Второй коп перегнулся через кирпичную стену на краю крыши и смотрел вниз на аллею. У него была жирная задница, и его синяя униформа чуть не лопалась на широких и мощных ягодицах. Первый коп тоже был жирным, но не настолько, как второй. Он держал меня за локоть своей пухлой лапищей.

– Ну, петушок, говори, куда ты это дел? – сказал коп.

– Куда я дел – что? – спросил я.

– Шприц и наркотики. Нам известно, что они у тебя были. Ты бросил их отсюда, с крыши?

– Я не понимаю. Что это еще за шприц такой? – попытался вывернуться я. – Неужели вы пользуетесь этим шприцем, чтобы обороняться от врагов?

Второй коп подошел к нам и сказал:

– Он у нас оказался мудрецом, Томми. Хитрый типчик. Томми кивнул и сжал кулаки.

– Советую тебе и дальше поступать столь же мудро, – сказал он мне. – Продолжай в том же духе. Мы знаем, что ты на игле, сынок, и сделаем все, чтобы поймать тебя с поличным. Тебя арестуют за хранение.
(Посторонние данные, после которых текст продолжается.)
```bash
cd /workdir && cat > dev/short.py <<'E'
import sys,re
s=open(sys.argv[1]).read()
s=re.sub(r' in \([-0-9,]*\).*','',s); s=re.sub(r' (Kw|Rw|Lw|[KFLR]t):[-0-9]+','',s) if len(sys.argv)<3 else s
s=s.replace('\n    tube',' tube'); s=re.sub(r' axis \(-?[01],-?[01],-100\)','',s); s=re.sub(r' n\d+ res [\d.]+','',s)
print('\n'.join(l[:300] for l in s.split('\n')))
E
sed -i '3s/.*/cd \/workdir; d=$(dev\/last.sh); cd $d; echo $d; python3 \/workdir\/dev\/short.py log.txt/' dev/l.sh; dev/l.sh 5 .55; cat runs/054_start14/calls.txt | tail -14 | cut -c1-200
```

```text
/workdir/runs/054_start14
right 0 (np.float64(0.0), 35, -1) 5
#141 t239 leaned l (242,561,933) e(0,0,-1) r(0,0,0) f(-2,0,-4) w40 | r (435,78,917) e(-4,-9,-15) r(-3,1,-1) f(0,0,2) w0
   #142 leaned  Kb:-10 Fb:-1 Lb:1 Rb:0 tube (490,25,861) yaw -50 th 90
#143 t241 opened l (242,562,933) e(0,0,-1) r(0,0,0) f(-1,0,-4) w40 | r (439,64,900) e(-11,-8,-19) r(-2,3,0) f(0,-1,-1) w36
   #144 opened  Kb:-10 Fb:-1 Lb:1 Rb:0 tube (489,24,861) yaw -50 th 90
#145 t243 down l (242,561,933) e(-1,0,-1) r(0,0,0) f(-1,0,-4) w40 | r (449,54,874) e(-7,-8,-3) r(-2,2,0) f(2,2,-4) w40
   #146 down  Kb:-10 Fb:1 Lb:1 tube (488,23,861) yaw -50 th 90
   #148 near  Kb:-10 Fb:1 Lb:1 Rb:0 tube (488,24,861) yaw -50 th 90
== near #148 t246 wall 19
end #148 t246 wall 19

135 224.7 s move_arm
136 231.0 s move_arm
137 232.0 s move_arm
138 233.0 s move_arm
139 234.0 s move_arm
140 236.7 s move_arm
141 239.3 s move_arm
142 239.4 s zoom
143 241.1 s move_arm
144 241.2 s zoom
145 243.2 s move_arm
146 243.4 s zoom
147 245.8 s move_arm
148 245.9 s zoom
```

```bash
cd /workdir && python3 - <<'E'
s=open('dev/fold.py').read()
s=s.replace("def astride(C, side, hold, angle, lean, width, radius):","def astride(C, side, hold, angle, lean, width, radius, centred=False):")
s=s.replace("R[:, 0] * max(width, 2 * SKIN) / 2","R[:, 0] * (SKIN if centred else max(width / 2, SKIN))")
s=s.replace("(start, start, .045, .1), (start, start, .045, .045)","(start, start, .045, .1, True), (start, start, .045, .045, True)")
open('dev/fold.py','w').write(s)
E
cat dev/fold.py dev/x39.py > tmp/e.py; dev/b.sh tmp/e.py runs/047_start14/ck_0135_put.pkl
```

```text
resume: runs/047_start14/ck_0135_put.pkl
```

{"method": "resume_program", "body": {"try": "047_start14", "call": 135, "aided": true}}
– За хранение чего? – осведомился я.

– Говорю же тебе, – буркнул второй коп, – он – хитрый тип.

– Ты сейчас под кайфом? – спросил Томми, пронзая меня взглядом.

– Не понимаю. Что значит “под кайфом”?

– Он не понимает, что значит быть под кайфом, – передразнил меня второй коп.

– Вы здесь болтаете о каких-то шприцах, о каком-то кайфе, а я ничего ровным счетом не понимаю. Вы, ребята, что, вообще не говорите на английском? – сказал я.

– На английском говорят в деловой части города, – угрожающе произнес Томми. – Ты узнаешь об этом, когда мы в первый раз заметем тебя за косяк героина.

– А что это такое – героин? – осведомился я.

– Пошли отсюда, мы напрасно теряем время, – сказал второй коп. – Он спрятал зелье и иглу.

– Ребята, вы говорите тут на каком-то иностранном языке, – пожал я плечами.

Томми печально покачал головой:

– Ты идешь по скользкой дорожке, сынок. Стыдно.

– Ага, мне даже его жалко, – подхватил второй.

– А мне жарко, – сказал я им, – от этого чертова солнца.

– Держи свой нос чистым, петушок, – предупредил меня Томми. – Запомни, если только мы поймаем тебя с косяком, будешь париться за решеткой.

– Не пугайте меня, дяденьки! – сказал я. – Вы еще Лексингтоном погрозите!

– А ты что, вдруг стал понимать иностранные языки, сынок? – спросил второй коп.

– А вы что, нашли у меня героин? – ответил я вопросом на вопрос. – Вам есть в чем меня обвинить? Если нет, то почему бы вам не спуститься вниз и не порегулировать городским транспортом?

– Ах вы, чертовы наркоманы… – начал было он.

– Что еще за наркоманы? – невинно осведомился я. Второй коп буркнул:

– Ах ты! – и отвел руку назад, словно собрался отвесить мне пощечину.

Томми схватил его и сказал:

– Пошли. Пусть этот негодяй завязнет в этом дерьме, как муха. Я проследил, как они открывают металлическую дверь, ведущую на крышу, а потом выходят на улицу. Я смотрел через кирпичную стенку, пока не увидел, как они усаживаются в свой “воронок”, а потом подошел к той стороне, что выходила на аллею, и посмотрел вниз. Шприц все время лежал у кирпичной стены, должно быть, коп совсем слепой, что не заметил его. Где-то там внизу, на цементе, лежал косячок с героином, поджидая циркового клоуна. Я подумал о косяке, и мои ладони чуть вспотели, но я тут же сказал себе:

– Парень, прекращай себя вести, словно ты пристрастился к наркоте!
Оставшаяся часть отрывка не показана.